Les archives attestent qu'un orgue existait au XVème
siècle. Il fut détruit par les Huguenots en 1562. Après le
sac de l'église, il fallut attendre près de deux siècles
avant la commande aux célèbres facteurs rouennais Lefebvre,
en 1737, d'un nouvel orgue qui fut monté dans le buffet
monumental que nous voyons aujourd'hui sur la tribune de
pierre spécialement élevée au-dessus du grand portail.
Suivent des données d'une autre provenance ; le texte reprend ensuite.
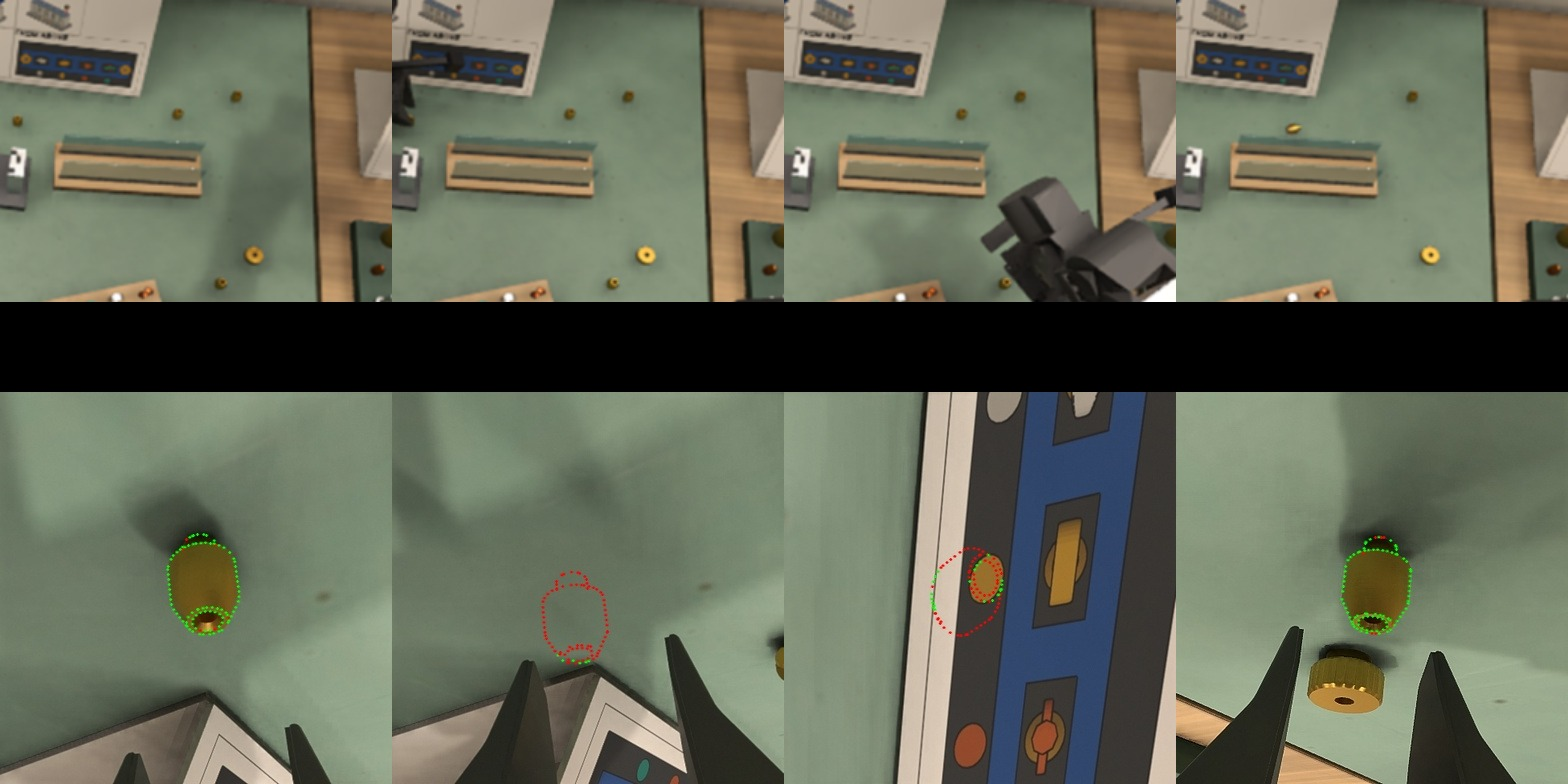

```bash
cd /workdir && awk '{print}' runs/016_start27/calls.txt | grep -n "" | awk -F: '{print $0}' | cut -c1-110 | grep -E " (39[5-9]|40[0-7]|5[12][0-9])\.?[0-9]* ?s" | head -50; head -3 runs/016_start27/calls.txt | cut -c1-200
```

Ce meuble s'harmonise fort bien avec l'austère architecture
romane de l'abbatiale. Toute la décoration à dominante
végétale stylisée a été réservée aux cinq couronnements des
plates-faces et au sommet des tourelles. Deux atlantes
herculéens, oeuvre du sculpteur Gouy, soutiennent les
grandes tourelles latérales.
Il s'agissait ici d'un très grand instrument d'une
soixantaine de jeux, d'un grand seize pieds de composition
classique, longtemps considéré comme le second du royaume
avec ses cinq claviers manuels et son pédalier et qui
apportait d'importantes améliorations techniques et sonores
pour son époque.
Sauvé des méfaits de la Révolution, il devint vite
inutilisable et une première intervention importante par le
facteur Verschneider en 1860 ne parvint pas à le sauver. Il
fallut songer à une totale
reconstruction.
En
1882, la paroisse passa marché, pour 70.000 F, avec le plus
célèbre organier français Aristide Cavaillé-Coll qui,
parvenu à l'apogée de sa renommée, s'engagea à construire
un ensemble de très grande qualité avec des matériaux de
tout premier choix, un ensemble muni des derniers
perfectionnements, la plupart ayant été mis au point par
lui-même.
Il s'agissait d'un orgue de 50 jeux alimenté par une
puissante soufflerie (à cette époque actionnée par quatre
hommes) desservant une douzaine de réservoirs secondaires
régulateurs et anti-secousses. Cet orgue serait équipé de
sommiers à double laye, de deux machines pneumatiques
destinées à adoucir le toucher des claviers, de nombreuses
pédales de combinaisons et des fameux jeux harmoniques qui
étaient la spécialité du constructeur.
Thiémann, le meilleur mécanicien de la firme, dressa les
plans de la machine et Félix Reinburg, harmoniste de très
grande valeur, véritable artiste en la matière, réalisa une
première mise en harmonie en atelier qui fut reprise par
Joseph Koenig après remontage dans l'ancien buffet des
Lefebvre qui fut conservé pour son excellent état (il fut
évalué à ce moment pour 60.000 F).
L’orgue
de Cavaillé-Coll, qui remplaçait le grand plein-jeu du
XVIIIème siècle, est celui que nous entendons aujourd'hui.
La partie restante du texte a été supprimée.